CareFirst, which has 2.2 million customers in Maryland or 48 percent of the market, said the attorney general should let the rate approval process play out before criticizing it.

Under the Affordable Care Act, small businesses purchasing through an exchange would see CareFirst rates rise on average about 15 percent because of rising health care costs and new taxes, fees and assessments required under health care reform, according to the insurer.

Older individuals could see decreases under the proposed rates, but Burrell has said younger people could see increases of as much as 150 percent, reflecting limits on how much rates can vary based on age.

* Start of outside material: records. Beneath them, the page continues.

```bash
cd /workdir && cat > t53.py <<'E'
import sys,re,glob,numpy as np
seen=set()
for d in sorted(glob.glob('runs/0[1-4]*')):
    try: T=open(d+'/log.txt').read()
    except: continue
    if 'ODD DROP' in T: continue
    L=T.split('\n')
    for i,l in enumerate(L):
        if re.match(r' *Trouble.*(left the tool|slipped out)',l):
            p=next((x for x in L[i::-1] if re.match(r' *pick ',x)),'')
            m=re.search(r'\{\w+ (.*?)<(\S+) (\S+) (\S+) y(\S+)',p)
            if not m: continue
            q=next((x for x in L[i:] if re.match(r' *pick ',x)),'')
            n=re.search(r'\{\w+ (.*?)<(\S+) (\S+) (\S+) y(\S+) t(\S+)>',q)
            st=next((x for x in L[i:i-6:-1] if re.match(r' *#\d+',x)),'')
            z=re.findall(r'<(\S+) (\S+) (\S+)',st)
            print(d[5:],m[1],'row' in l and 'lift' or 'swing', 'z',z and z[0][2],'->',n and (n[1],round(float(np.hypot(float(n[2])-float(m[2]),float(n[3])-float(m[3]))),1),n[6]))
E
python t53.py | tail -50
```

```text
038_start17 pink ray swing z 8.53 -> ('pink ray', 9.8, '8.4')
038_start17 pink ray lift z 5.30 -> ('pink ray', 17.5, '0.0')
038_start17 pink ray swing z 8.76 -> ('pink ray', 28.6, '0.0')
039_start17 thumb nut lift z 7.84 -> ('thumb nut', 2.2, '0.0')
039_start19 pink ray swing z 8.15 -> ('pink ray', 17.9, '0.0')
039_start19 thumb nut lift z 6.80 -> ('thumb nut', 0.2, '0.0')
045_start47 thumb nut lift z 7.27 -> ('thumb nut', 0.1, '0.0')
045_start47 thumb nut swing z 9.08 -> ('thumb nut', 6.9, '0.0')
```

Kaiser Permanente laid out nine plans for individuals in its proposal to state regulators, and said "the weighted average rate increase" across all is 4.3 percent. The insurer expects to offer 15 plans under the small group market at an average rate increase of 2.8 percent.

"Although some provisions of the Affordable Care Act appear likely to contribute to premium increases, others will likely contribute to reductions in premiums," the insurer said in a statement Tuesday.

State Sen. E.J. Pipkin, the Senate Republican leader, is concerned about how the state will pay to insure more people. State officials estimate that one-third of Maryland's 750,000 uninsured residents will gain coverage under the federal act in its first year.

"The fact of the matter is, no one has been able to show how we're going to nationally cover 30 million people without increasing the supply of doctors and medical providers and at the same time keep costs down," the Eastern Shore lawmaker said. "When you look at other states that have done this, if you give insurance to people who don't have insurance, they will use it."

Pipkin also criticized the plan suggested by the state to link hospital spending to the state's economy. He worried that people wouldn't get care when they need it.

"If the state hits its cap on hospital expenses and the doctors said you need a hip replacement, does that mean you don't get the hip replacement because the cap is exceeded?" Pipkin asked.

Gansler's campaign has said that he will not formally announce his plans for 2014 until the fall, but over the weekend he ruled out seeking a third term as attorney general — an alternative he previously had held open.

In January, Gansler's campaign reported $5.1 million in its account — establishing a fundraising lead over Democratic rivals to succeed Gov. Martin O'Malley. About $3 million of that was carry-over from the 2010 election, in which Gansler ran unopposed.

Lt. Gov. Anthony G. Brown, a Democrat who has declared his candidacy for governor, has made implementing the health care law a top priority.

Brown's office said he would not comment on the insurers' rate requests. His office referred questions to the Governor's Office of Health Care Reform, which is coordinating implementation of the law in the state.

Carolyn A. Quattrocki, executive director of the Governor's Office of Health Care Reform, said it was not right to comment on the hospital proposals while the rate process is under way.

"That is what the rate review process is for," Quattrocki said. "The whole process has been set up to test the assumptions that the insurance companies have put forward as a basis for their rates."

In making his announcement, Gansler showcased the owners of one small business who worry that higher insurance premiums will price them out of providing health coverage to employees.

The owners of Re Fresh Salon & Spa in Baltimore employ nine stylists, technicians and other workers, and say they have found it cost-prohibitive to provide them with insurance.

They are looking for ways to provide supplemental insurance but worry that higher premiums will keep them from doing that and prevent their employees from buying insurance on their own as well.

"When you hear you're going to be outpriced, it's not a good feeling," said JoVonne Day-Miles, co-owner of the salon.